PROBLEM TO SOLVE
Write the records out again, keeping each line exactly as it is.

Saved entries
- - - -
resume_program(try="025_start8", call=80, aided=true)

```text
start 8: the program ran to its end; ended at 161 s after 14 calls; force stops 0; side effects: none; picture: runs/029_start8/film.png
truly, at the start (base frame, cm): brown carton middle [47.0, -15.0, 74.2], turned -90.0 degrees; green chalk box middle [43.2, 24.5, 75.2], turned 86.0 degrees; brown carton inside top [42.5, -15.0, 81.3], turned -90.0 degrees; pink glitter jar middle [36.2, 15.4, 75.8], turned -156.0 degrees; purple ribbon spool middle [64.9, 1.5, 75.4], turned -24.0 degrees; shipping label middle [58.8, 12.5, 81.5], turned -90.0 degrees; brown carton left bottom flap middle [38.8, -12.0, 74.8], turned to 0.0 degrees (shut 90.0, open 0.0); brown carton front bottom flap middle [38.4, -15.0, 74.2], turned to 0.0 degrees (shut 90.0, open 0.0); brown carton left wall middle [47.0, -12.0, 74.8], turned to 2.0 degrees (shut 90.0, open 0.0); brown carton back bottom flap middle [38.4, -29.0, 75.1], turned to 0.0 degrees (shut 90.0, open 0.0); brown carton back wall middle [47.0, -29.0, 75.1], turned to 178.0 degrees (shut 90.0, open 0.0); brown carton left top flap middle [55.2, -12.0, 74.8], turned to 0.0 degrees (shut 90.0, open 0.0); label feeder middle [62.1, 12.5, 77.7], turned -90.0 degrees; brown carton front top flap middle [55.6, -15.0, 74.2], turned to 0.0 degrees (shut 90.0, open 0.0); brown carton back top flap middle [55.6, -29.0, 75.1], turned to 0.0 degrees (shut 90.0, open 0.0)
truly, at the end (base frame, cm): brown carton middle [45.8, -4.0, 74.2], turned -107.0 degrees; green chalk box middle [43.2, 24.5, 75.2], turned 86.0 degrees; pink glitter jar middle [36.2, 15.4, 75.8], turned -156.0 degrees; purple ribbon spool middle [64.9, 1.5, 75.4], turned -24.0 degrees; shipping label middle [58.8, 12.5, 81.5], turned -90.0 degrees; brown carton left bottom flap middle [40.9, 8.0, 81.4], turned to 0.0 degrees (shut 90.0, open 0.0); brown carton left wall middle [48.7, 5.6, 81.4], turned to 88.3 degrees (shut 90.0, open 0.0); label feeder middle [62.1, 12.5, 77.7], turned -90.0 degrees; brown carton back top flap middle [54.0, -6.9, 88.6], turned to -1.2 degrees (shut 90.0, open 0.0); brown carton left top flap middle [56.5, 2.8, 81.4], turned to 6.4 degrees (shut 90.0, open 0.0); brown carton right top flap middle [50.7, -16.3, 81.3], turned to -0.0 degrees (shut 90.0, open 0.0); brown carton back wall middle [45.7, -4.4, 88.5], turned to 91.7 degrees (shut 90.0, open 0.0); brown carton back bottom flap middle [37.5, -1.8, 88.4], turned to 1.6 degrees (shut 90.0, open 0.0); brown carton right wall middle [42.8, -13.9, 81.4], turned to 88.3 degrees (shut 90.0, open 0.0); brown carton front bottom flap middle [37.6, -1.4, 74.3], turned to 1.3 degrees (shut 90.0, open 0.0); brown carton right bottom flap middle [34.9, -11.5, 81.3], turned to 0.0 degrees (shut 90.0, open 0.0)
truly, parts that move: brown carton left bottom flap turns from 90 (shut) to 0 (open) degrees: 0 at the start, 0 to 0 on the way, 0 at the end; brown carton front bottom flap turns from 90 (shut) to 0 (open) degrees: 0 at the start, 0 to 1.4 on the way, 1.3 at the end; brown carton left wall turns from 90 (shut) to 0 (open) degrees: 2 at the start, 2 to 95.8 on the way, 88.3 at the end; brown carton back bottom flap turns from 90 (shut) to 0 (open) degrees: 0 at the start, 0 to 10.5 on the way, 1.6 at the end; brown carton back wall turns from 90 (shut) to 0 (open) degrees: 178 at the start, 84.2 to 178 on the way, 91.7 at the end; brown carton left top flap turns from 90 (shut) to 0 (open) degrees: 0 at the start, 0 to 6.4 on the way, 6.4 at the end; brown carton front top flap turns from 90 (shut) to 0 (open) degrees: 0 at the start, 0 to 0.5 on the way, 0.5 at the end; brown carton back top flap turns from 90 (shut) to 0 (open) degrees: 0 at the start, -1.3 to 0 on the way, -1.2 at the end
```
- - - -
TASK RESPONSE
resume_program(try="025_start8", call=80, aided=true)

```text
start 8: the program ran to its end; ended at 161 s after 14 calls; force stops 0; side effects: none; picture: runs/029_start8/film.png
truly, at the start (base frame, cm): brown carton middle [47.0, -15.0, 74.2], turned -90.0 degrees; green chalk box middle [43.2, 24.5, 75.2], turned 86.0 degrees; brown carton inside top [42.5, -15.0, 81.3], turned -90.0 degrees; pink glitter jar middle [36.2, 15.4, 75.8], turned -156.0 degrees; purple ribbon spool middle [64.9, 1.5, 75.4], turned -24.0 degrees; shipping label middle [58.8, 12.5, 81.5], turned -90.0 degrees; brown carton left bottom flap middle [38.8, -12.0, 74.8], turned to 0.0 degrees (shut 90.0, open 0.0); brown carton front bottom flap middle [38.4, -15.0, 74.2], turned to 0.0 degrees (shut 90.0, open 0.0); brown carton left wall middle [47.0, -12.0, 74.8], turned to 2.0 degrees (shut 90.0, open 0.0); brown carton back bottom flap middle [38.4, -29.0, 75.1], turned to 0.0 degrees (shut 90.0, open 0.0); brown carton back wall middle [47.0, -29.0, 75.1], turned to 178.0 degrees (shut 90.0, open 0.0); brown carton left top flap middle [55.2, -12.0, 74.8], turned to 0.0 degrees (shut 90.0, open 0.0); label feeder middle [62.1, 12.5, 77.7], turned -90.0 degrees; brown carton front top flap middle [55.6, -15.0, 74.2], turned to 0.0 degrees (shut 90.0, open 0.0); brown carton back top flap middle [55.6, -29.0, 75.1], turned to 0.0 degrees (shut 90.0, open 0.0)
truly, at the end (base frame, cm): brown carton middle [45.8, -4.0, 74.2], turned -107.0 degrees; green chalk box middle [43.2, 24.5, 75.2], turned 86.0 degrees; pink glitter jar middle [36.2, 15.4, 75.8], turned -156.0 degrees; purple ribbon spool middle [64.9, 1.5, 75.4], turned -24.0 degrees; shipping label middle [58.8, 12.5, 81.5], turned -90.0 degrees; brown carton left bottom flap middle [40.9, 8.0, 81.4], turned to 0.0 degrees (shut 90.0, open 0.0); brown carton left wall middle [48.7, 5.6, 81.4], turned to 88.3 degrees (shut 90.0, open 0.0); label feeder middle [62.1, 12.5, 77.7], turned -90.0 degrees; brown carton back top flap middle [54.0, -6.9, 88.6], turned to -1.2 degrees (shut 90.0, open 0.0); brown carton left top flap middle [56.5, 2.8, 81.4], turned to 6.4 degrees (shut 90.0, open 0.0); brown carton right top flap middle [50.7, -16.3, 81.3], turned to -0.0 degrees (shut 90.0, open 0.0); brown carton back wall middle [45.7, -4.4, 88.5], turned to 91.7 degrees (shut 90.0, open 0.0); brown carton back bottom flap middle [37.5, -1.8, 88.4], turned to 1.6 degrees (shut 90.0, open 0.0); brown carton right wall middle [42.8, -13.9, 81.4], turned to 88.3 degrees (shut 90.0, open 0.0); brown carton front bottom flap middle [37.6, -1.4, 74.3], turned to 1.3 degrees (shut 90.0, open 0.0); brown carton right bottom flap middle [34.9, -11.5, 81.3], turned to 0.0 degrees (shut 90.0, open 0.0)
truly, parts that move: brown carton left bottom flap turns from 90 (shut) to 0 (open) degrees: 0 at the start, 0 to 0 on the way, 0 at the end; brown carton front bottom flap turns from 90 (shut) to 0 (open) degrees: 0 at the start, 0 to 1.4 on the way, 1.3 at the end; brown carton left wall turns from 90 (shut) to 0 (open) degrees: 2 at the start, 2 to 95.8 on the way, 88.3 at the end; brown carton back bottom flap turns from 90 (shut) to 0 (open) degrees: 0 at the start, 0 to 10.5 on the way, 1.6 at the end; brown carton back wall turns from 90 (shut) to 0 (open) degrees: 178 at the start, 84.2 to 178 on the way, 91.7 at the end; brown carton left top flap turns from 90 (shut) to 0 (open) degrees: 0 at the start, 0 to 6.4 on the way, 6.4 at the end; brown carton front top flap turns from 90 (shut) to 0 (open) degrees: 0 at the start, 0 to 0.5 on the way, 0.5 at the end; brown carton back top flap turns from 90 (shut) to 0 (open) degrees: 0 at the start, -1.3 to 0 on the way, -1.2 at the end
```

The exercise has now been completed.